There were, at last check, no fewer than a half-dozen vaccine passport platforms available on the Internet — and that number has likely grown by now, a product of the combination of a free enterprise system, the need and desire to return to business and leisure travel, and a health threat that makes keeping everyone safe an absolute priority.

And while I realize the term, “vaccine passport,” raises hackles in some people, I would also like to point out a few things, all of which are essential both to understanding the issue and to developing a resolution to its problems (“Vaccine passports increasingly viewed as the key to unlock world travel and cries of discrimination: ‘We need to be ready,’ ” April 9).

First, vaccine passport is a collective and generic term. It means, generally, any platform, app or documentation of health information that is necessary for an individual to travel. (For those who don’t use smartphones, where a plenitude of apps can be found, physical documents can be used). Despite the moniker, vaccine passports are not issued by the State Department. They are, as previously noted, any form of documentation of health status.
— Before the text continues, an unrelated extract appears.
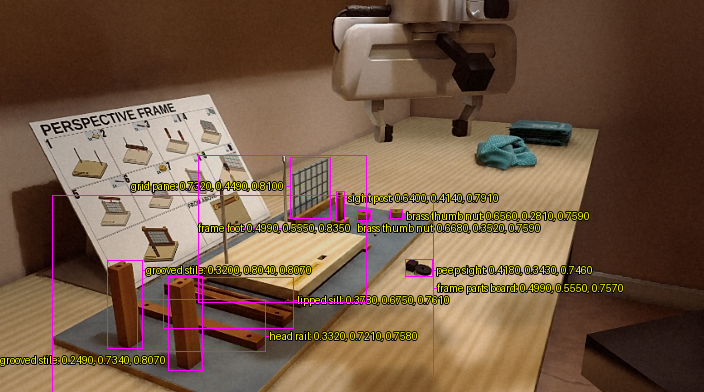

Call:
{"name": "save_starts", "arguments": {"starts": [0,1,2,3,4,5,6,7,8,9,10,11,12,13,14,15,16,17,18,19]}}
Second, the idea of vaccine passports is absolutely nothing new. Those who want to travel to specific international destinations, just as one example, have been required for years to have proof of vaccination against yellow fever. This is not a novel concept, nor is it governmental overreach; it is a health precaution required for entrance to many countries and has been in effect for decades. Please educate yourself on this fact prior to erroneously claiming vaccine passports are some kind of new control or tracking program.

What is problematic, however, is the number of programs, platforms, apps and documents available. Multiple airlines are now aligning themselves with various branded programs; some use the Clear Health Pass, some use Common Pass, some use IATA Travel Pass, some use IBM Travel Pass, and the list goes on. This has resulted in a great deal of confusion and has fed into the suspicion surrounding the concept of (and validity of) vaccine passports.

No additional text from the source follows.